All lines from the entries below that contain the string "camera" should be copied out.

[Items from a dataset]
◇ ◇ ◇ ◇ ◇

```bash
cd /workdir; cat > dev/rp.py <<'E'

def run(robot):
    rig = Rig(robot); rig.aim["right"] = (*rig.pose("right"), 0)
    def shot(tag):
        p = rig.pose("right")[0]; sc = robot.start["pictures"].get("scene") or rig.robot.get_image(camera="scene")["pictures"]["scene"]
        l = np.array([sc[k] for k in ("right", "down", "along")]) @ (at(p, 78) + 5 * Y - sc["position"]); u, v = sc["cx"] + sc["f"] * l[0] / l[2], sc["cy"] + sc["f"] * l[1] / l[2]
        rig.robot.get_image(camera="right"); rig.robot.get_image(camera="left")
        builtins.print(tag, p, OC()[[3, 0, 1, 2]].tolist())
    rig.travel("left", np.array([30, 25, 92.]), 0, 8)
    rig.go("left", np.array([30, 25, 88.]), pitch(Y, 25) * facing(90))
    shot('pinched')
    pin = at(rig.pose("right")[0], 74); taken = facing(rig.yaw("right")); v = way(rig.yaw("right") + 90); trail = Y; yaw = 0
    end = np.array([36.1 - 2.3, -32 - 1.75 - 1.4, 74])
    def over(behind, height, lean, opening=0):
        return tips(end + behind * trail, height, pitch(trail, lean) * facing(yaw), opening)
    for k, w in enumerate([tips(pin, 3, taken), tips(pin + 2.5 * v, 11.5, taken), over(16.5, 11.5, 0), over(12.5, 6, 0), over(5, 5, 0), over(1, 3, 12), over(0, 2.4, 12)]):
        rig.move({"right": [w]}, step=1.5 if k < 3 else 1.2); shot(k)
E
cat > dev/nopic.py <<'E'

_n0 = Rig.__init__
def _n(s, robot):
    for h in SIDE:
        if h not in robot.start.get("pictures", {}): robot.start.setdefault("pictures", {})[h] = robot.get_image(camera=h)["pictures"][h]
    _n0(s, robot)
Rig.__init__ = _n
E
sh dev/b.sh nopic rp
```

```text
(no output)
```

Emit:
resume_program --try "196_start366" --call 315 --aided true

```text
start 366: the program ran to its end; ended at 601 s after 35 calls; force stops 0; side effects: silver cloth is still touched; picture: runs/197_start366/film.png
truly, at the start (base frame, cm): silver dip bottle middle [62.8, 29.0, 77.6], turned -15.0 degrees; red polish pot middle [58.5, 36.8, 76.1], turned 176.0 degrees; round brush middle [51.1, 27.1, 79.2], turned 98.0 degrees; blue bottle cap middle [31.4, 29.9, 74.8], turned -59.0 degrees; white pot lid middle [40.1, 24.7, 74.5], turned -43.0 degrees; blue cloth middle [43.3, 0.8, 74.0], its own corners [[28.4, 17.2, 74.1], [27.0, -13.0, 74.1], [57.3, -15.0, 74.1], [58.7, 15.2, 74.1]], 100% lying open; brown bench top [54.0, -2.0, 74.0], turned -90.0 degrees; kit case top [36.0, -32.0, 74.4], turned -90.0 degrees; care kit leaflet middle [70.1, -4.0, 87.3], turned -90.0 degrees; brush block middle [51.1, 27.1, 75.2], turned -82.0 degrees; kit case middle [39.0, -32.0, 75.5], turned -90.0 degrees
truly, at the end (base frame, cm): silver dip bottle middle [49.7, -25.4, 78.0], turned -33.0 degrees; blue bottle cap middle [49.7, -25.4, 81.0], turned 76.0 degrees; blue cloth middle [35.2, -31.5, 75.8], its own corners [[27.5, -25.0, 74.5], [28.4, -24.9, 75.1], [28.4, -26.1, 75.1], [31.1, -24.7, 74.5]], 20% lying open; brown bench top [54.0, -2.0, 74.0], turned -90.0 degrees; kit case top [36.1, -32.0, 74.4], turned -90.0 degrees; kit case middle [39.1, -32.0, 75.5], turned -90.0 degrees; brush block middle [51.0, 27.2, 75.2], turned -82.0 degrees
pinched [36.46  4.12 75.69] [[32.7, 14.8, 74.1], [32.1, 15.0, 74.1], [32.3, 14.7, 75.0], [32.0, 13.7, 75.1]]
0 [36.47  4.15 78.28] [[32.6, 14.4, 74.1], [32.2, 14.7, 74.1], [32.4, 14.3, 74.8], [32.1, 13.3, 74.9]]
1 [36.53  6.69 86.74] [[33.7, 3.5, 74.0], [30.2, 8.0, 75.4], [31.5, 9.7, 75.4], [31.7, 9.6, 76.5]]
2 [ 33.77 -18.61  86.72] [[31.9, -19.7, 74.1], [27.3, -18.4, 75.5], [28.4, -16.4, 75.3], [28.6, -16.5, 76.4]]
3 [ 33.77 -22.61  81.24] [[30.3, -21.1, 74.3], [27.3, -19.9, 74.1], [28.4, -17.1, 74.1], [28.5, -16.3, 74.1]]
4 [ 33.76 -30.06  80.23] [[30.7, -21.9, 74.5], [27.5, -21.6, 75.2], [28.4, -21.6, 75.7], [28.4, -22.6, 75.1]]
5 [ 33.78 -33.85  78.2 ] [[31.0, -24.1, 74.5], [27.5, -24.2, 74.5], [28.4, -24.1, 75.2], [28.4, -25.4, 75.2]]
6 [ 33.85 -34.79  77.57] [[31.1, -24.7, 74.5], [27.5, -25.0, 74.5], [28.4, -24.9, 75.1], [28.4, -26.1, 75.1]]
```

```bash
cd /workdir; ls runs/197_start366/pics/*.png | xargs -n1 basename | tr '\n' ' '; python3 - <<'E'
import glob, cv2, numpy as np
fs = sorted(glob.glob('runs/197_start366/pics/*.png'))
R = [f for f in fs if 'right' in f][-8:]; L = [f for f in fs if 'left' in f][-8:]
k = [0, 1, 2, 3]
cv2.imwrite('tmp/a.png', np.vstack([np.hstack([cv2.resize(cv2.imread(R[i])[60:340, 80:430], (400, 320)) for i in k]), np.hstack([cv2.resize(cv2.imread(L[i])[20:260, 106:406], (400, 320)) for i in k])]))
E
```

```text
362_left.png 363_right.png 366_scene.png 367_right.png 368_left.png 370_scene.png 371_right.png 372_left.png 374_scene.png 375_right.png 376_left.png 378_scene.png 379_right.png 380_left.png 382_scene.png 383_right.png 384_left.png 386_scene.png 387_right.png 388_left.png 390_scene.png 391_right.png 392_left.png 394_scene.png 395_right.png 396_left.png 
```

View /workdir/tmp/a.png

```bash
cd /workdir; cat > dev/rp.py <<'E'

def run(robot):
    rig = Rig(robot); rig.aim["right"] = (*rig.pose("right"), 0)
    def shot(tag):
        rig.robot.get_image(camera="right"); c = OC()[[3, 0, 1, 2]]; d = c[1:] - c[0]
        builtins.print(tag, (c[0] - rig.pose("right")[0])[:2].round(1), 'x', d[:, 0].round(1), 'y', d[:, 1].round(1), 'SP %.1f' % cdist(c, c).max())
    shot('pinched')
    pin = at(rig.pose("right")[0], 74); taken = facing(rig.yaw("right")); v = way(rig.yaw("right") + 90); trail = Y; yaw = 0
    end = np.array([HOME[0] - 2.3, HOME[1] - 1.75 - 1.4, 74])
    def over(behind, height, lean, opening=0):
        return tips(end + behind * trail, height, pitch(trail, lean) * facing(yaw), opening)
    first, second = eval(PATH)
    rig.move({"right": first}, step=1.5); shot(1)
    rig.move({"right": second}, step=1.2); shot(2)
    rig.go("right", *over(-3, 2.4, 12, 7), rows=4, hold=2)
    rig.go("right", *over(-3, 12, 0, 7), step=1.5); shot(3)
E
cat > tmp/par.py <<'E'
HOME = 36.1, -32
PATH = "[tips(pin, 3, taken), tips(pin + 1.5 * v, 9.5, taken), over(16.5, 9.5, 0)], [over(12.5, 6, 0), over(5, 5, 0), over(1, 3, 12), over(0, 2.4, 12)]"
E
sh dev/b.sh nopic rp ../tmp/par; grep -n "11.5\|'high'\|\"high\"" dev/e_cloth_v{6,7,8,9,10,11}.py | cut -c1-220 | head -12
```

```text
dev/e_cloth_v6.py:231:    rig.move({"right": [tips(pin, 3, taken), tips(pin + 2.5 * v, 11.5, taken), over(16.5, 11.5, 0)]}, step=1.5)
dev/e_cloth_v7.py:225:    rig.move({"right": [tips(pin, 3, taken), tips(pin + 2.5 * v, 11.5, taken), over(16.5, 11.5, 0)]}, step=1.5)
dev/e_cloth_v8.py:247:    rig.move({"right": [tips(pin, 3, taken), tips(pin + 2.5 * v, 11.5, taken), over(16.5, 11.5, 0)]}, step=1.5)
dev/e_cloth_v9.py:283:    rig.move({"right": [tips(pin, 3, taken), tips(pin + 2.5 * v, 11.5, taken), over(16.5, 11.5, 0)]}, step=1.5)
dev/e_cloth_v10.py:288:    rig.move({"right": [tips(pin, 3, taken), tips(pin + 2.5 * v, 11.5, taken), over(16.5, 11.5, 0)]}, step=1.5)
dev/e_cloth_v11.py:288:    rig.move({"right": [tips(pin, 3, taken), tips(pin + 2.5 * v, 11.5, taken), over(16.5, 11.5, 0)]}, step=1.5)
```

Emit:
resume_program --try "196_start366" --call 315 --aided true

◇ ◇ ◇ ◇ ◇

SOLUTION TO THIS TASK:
        p = rig.pose("right")[0]; sc = robot.start["pictures"].get("scene") or rig.robot.get_image(camera="scene")["pictures"]["scene"]
        rig.robot.get_image(camera="right"); rig.robot.get_image(camera="left")
        if h not in robot.start.get("pictures", {}): robot.start.setdefault("pictures", {})[h] = robot.get_image(camera=h)["pictures"][h]
        rig.robot.get_image(camera="right"); c = OC()[[3, 0, 1, 2]]; d = c[1:] - c[0]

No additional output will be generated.